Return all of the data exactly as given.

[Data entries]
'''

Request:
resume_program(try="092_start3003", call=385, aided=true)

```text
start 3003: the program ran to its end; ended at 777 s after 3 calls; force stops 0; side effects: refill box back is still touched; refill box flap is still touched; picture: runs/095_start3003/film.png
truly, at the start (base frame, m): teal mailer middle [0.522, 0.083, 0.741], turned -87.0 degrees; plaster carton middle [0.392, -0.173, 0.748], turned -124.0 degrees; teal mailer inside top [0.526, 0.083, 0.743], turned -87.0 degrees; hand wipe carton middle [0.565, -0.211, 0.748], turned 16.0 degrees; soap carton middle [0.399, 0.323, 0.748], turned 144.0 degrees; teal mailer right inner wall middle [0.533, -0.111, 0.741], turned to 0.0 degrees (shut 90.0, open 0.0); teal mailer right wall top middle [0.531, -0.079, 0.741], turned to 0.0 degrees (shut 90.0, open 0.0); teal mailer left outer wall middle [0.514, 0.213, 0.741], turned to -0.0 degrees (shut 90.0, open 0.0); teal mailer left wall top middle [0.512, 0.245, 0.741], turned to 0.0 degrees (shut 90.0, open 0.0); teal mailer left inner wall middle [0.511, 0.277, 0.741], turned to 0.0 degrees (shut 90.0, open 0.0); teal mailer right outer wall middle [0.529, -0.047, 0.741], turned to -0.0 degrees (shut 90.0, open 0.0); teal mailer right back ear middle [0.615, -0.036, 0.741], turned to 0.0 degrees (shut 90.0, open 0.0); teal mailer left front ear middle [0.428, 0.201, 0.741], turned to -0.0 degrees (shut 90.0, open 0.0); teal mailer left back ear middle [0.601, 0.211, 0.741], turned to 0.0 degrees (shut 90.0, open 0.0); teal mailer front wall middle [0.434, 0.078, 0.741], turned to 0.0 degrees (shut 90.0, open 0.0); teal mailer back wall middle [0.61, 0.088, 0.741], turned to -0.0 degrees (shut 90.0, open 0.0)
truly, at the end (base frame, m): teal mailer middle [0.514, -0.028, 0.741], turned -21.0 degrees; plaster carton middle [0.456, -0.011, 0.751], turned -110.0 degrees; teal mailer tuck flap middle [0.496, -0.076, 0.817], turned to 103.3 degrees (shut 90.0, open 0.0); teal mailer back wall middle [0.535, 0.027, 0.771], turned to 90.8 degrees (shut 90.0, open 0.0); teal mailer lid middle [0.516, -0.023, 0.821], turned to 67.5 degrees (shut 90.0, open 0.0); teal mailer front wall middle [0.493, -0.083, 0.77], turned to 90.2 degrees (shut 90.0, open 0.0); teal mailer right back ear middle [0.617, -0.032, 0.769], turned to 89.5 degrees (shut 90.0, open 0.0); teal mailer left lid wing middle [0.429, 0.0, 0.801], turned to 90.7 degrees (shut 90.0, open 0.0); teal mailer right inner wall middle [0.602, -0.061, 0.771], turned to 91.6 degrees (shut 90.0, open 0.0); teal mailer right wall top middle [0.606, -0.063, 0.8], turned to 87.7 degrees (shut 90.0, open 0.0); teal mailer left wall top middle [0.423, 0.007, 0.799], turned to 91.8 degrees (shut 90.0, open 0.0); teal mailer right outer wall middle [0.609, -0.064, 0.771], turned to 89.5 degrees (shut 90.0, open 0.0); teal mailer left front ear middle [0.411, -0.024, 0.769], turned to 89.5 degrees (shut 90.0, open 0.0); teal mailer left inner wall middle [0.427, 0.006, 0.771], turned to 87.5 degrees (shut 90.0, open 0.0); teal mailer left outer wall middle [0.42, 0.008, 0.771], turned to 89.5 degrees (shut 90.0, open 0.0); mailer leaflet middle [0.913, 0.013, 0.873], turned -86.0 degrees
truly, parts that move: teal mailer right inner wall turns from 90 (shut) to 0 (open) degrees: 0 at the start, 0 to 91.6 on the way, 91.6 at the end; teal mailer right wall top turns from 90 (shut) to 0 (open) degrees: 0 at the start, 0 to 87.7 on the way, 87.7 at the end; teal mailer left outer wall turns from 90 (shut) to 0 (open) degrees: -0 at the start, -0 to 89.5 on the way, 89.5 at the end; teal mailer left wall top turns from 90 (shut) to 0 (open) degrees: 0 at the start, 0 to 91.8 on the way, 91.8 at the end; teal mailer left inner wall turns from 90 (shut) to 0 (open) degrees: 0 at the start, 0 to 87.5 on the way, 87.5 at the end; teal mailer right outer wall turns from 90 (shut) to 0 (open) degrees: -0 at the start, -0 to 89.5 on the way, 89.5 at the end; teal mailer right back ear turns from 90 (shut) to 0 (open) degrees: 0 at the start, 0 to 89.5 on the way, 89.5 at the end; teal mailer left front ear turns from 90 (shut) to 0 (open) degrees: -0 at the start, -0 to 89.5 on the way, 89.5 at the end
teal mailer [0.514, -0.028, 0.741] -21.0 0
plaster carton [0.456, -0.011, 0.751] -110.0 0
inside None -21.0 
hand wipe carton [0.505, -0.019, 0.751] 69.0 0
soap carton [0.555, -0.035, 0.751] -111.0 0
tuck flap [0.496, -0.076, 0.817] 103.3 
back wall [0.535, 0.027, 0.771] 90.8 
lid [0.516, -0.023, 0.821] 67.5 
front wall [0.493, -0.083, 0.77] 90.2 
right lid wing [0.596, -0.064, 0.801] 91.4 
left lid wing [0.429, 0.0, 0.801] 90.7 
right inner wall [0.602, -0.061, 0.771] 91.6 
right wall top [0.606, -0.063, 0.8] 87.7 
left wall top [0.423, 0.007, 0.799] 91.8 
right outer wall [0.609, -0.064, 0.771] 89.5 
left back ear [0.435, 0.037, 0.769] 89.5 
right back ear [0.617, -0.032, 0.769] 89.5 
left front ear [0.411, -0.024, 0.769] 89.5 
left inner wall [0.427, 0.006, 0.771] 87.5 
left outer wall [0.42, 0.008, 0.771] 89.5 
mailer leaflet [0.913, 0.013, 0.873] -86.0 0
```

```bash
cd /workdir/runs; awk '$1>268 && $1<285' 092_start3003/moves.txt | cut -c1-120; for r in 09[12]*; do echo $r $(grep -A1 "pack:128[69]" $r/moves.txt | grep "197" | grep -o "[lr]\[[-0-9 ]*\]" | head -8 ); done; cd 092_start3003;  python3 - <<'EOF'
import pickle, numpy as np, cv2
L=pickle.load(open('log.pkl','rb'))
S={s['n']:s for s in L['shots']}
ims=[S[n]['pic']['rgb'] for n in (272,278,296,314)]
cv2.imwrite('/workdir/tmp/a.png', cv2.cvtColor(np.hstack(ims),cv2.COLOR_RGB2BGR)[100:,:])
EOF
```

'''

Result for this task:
Request:
resume_program(try="092_start3003", call=385, aided=true)

```text
start 3003: the program ran to its end; ended at 777 s after 3 calls; force stops 0; side effects: refill box back is still touched; refill box flap is still touched; picture: runs/095_start3003/film.png
truly, at the start (base frame, m): teal mailer middle [0.522, 0.083, 0.741], turned -87.0 degrees; plaster carton middle [0.392, -0.173, 0.748], turned -124.0 degrees; teal mailer inside top [0.526, 0.083, 0.743], turned -87.0 degrees; hand wipe carton middle [0.565, -0.211, 0.748], turned 16.0 degrees; soap carton middle [0.399, 0.323, 0.748], turned 144.0 degrees; teal mailer right inner wall middle [0.533, -0.111, 0.741], turned to 0.0 degrees (shut 90.0, open 0.0); teal mailer right wall top middle [0.531, -0.079, 0.741], turned to 0.0 degrees (shut 90.0, open 0.0); teal mailer left outer wall middle [0.514, 0.213, 0.741], turned to -0.0 degrees (shut 90.0, open 0.0); teal mailer left wall top middle [0.512, 0.245, 0.741], turned to 0.0 degrees (shut 90.0, open 0.0); teal mailer left inner wall middle [0.511, 0.277, 0.741], turned to 0.0 degrees (shut 90.0, open 0.0); teal mailer right outer wall middle [0.529, -0.047, 0.741], turned to -0.0 degrees (shut 90.0, open 0.0); teal mailer right back ear middle [0.615, -0.036, 0.741], turned to 0.0 degrees (shut 90.0, open 0.0); teal mailer left front ear middle [0.428, 0.201, 0.741], turned to -0.0 degrees (shut 90.0, open 0.0); teal mailer left back ear middle [0.601, 0.211, 0.741], turned to 0.0 degrees (shut 90.0, open 0.0); teal mailer front wall middle [0.434, 0.078, 0.741], turned to 0.0 degrees (shut 90.0, open 0.0); teal mailer back wall middle [0.61, 0.088, 0.741], turned to -0.0 degrees (shut 90.0, open 0.0)
truly, at the end (base frame, m): teal mailer middle [0.514, -0.028, 0.741], turned -21.0 degrees; plaster carton middle [0.456, -0.011, 0.751], turned -110.0 degrees; teal mailer tuck flap middle [0.496, -0.076, 0.817], turned to 103.3 degrees (shut 90.0, open 0.0); teal mailer back wall middle [0.535, 0.027, 0.771], turned to 90.8 degrees (shut 90.0, open 0.0); teal mailer lid middle [0.516, -0.023, 0.821], turned to 67.5 degrees (shut 90.0, open 0.0); teal mailer front wall middle [0.493, -0.083, 0.77], turned to 90.2 degrees (shut 90.0, open 0.0); teal mailer right back ear middle [0.617, -0.032, 0.769], turned to 89.5 degrees (shut 90.0, open 0.0); teal mailer left lid wing middle [0.429, 0.0, 0.801], turned to 90.7 degrees (shut 90.0, open 0.0); teal mailer right inner wall middle [0.602, -0.061, 0.771], turned to 91.6 degrees (shut 90.0, open 0.0); teal mailer right wall top middle [0.606, -0.063, 0.8], turned to 87.7 degrees (shut 90.0, open 0.0); teal mailer left wall top middle [0.423, 0.007, 0.799], turned to 91.8 degrees (shut 90.0, open 0.0); teal mailer right outer wall middle [0.609, -0.064, 0.771], turned to 89.5 degrees (shut 90.0, open 0.0); teal mailer left front ear middle [0.411, -0.024, 0.769], turned to 89.5 degrees (shut 90.0, open 0.0); teal mailer left inner wall middle [0.427, 0.006, 0.771], turned to 87.5 degrees (shut 90.0, open 0.0); teal mailer left outer wall middle [0.42, 0.008, 0.771], turned to 89.5 degrees (shut 90.0, open 0.0); mailer leaflet middle [0.913, 0.013, 0.873], turned -86.0 degrees
truly, parts that move: teal mailer right inner wall turns from 90 (shut) to 0 (open) degrees: 0 at the start, 0 to 91.6 on the way, 91.6 at the end; teal mailer right wall top turns from 90 (shut) to 0 (open) degrees: 0 at the start, 0 to 87.7 on the way, 87.7 at the end; teal mailer left outer wall turns from 90 (shut) to 0 (open) degrees: -0 at the start, -0 to 89.5 on the way, 89.5 at the end; teal mailer left wall top turns from 90 (shut) to 0 (open) degrees: 0 at the start, 0 to 91.8 on the way, 91.8 at the end; teal mailer left inner wall turns from 90 (shut) to 0 (open) degrees: 0 at the start, 0 to 87.5 on the way, 87.5 at the end; teal mailer right outer wall turns from 90 (shut) to 0 (open) degrees: -0 at the start, -0 to 89.5 on the way, 89.5 at the end; teal mailer right back ear turns from 90 (shut) to 0 (open) degrees: 0 at the start, 0 to 89.5 on the way, 89.5 at the end; teal mailer left front ear turns from 90 (shut) to 0 (open) degrees: -0 at the start, -0 to 89.5 on the way, 89.5 at the end
teal mailer [0.514, -0.028, 0.741] -21.0 0
plaster carton [0.456, -0.011, 0.751] -110.0 0
inside None -21.0 
hand wipe carton [0.505, -0.019, 0.751] 69.0 0
soap carton [0.555, -0.035, 0.751] -111.0 0
tuck flap [0.496, -0.076, 0.817] 103.3 
back wall [0.535, 0.027, 0.771] 90.8 
lid [0.516, -0.023, 0.821] 67.5 
front wall [0.493, -0.083, 0.77] 90.2 
right lid wing [0.596, -0.064, 0.801] 91.4 
left lid wing [0.429, 0.0, 0.801] 90.7 
right inner wall [0.602, -0.061, 0.771] 91.6 
right wall top [0.606, -0.063, 0.8] 87.7 
left wall top [0.423, 0.007, 0.799] 91.8 
right outer wall [0.609, -0.064, 0.771] 89.5 
left back ear [0.435, 0.037, 0.769] 89.5 
right back ear [0.617, -0.032, 0.769] 89.5 
left front ear [0.411, -0.024, 0.769] 89.5 
left inner wall [0.427, 0.006, 0.771] 87.5 
left outer wall [0.42, 0.008, 0.771] 89.5 
mailer leaflet [0.913, 0.013, 0.873] -86.0 0
```

```bash
cd /workdir/runs; awk '$1>268 && $1<285' 092_start3003/moves.txt | cut -c1-120; for r in 09[12]*; do echo $r $(grep -A1 "pack:128[69]" $r/moves.txt | grep "197" | grep -o "[lr]\[[-0-9 ]*\]" | head -8 ); done; cd 092_start3003;  python3 - <<'EOF'
import pickle, numpy as np, cv2
L=pickle.load(open('log.pkl','rb'))
S={s['n']:s for s in L['shots']}
ims=[S[n]['pic']['rgb'] for n in (272,278,296,314)]
cv2.imwrite('/workdir/tmp/a.png', cv2.cvtColor(np.hstack(ims),cv2.COLOR_RGB2BGR)[100:,:])
EOF
```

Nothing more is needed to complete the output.